- Born: Philadelphia, Pennsylvania, USA
- Spouse: Brian Bushee

Academic background
- Education: A.B., 1990, Brown University Ph.D., 1998, Organizational Behavior, University of Michigan
- Thesis: Enriching or depleting?: the dynamics of engagement in work and family (1998; 28 years ago)

Academic work
- Institutions: Wharton School of the University of Pennsylvania Kellogg School of Management Harvard Business School

= Nancy Rothbard =

Associate Professor

Nancy Paige Rothbard is the Deputy Dean and David Pottruck Professor of Management at the Wharton School of the University of Pennsylvania. She studies the impact of emotions on work, specifically in areas of workplace motivation, teamwork, and work–life balance.

==Early life and education==
Born and raised in Philadelphia, Pennsylvania, Rothbard assisted with the family office supply and furniture business. Rothbard graduated from Brown University in 1990. She published her undergraduate history thesis Nineteenth century British Psychiatry: Professionalization, Somatic Theorization and Practice in 1990 with advisor Ian Dowbiggin. Inspired by her mother Aileen returning to school for her PhD, she became interested in research and became a research associate at Harvard Business School. While working under the guidance of John Kotter, Rothbard interviewed successful male and female executives and was "struck by the fact that non-work subjects like divorces and problems with kids kept creeping into the conversation."

==Career==
Rothbard pursued her PhD in Organizational Behavior at the University of Michigan, where she met her future husband Brian Bushee. Upon receiving her PhD in 1998, Rothbard accepted a post-doctoral fellowship position at the Kellogg School of Management of Northwestern University. In 2000, both Rothbard and her husband accepted faculty positions at the Wharton School of the University of Pennsylvania. Within the same year, she became a member of the American Psychological Association. She was subsequently nominated for the Rosabeth Moss Kanter Award for Excellence in Work-Family Research for her project titled "Managing multiple roles: Work-family policies and individuals’ desires for segmentation." In January 2006, Rothbard led a survey of 460 employees to judge their happiness while working at a large public university. Her research team found that one would be happiest at their job if their employer supported their personal preference for managing work/family identities. If there were childcare options did not follow their own vision, they would be less happy at their place of employment.

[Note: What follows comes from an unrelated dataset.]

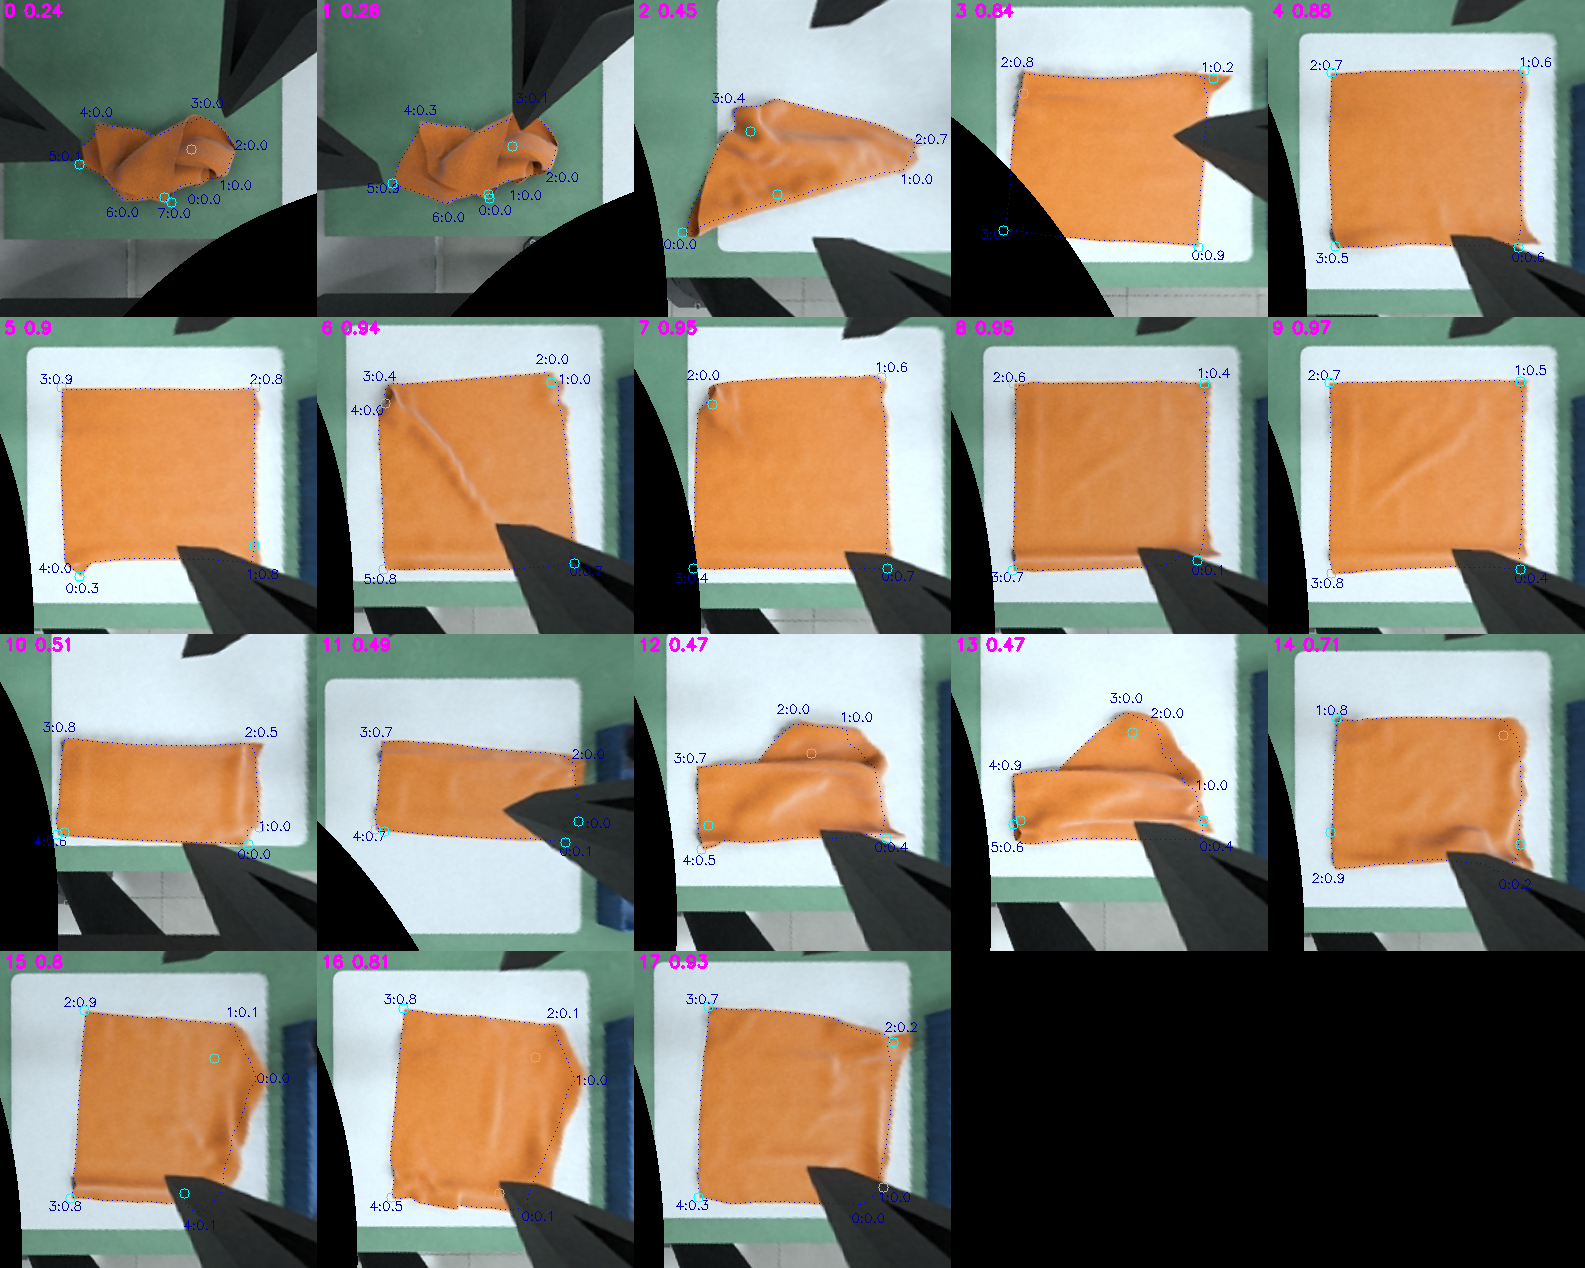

In 2009, Rothbard and Sigal Barsade helped launch Wharton's MBA core course, Foundations of Leadership and Teamwork. The following year, she was appointed the David Pottruck Associate Professor of Management and received the Wharton Teaching and Curriculum Innovation Award. While serving in this role, she co-led a week-long program called "Women’s Executive Leadership: Business Strategies for Success" with Monica McGrath to assist female executives and those who aspire to leadership roles. Rothbard also collaborated with researchers at Columbia Business School and Ohio State University to test whether forcing co-workers to attend work social events led to improved workplace relationships. They conducted two surveys; one focusing on 228 MBA students and another including 141 individuals in the United States workforce. Their overall findings found that such social events only improved workplace relationships among those of similar racial backgrounds.

As a result of her research into the impact of emotions on work, specifically in areas of workplace motivation, teamwork, and work–life balance, Rothbard was named a Penn Fellow during the 2015 academic year. The following year, she was appointed chair of the Management Department at Wharton, becoming the first woman to hold this role in institution history. During the COVID-19 pandemic in North America, Rothbard studied how families were adjusting to the increase in remote work. This accumulated into a Harvard Business Review article titled Building Work-Life Boundaries in the WFH Era, about how employees were "navigating the divide between work and home during the pandemic."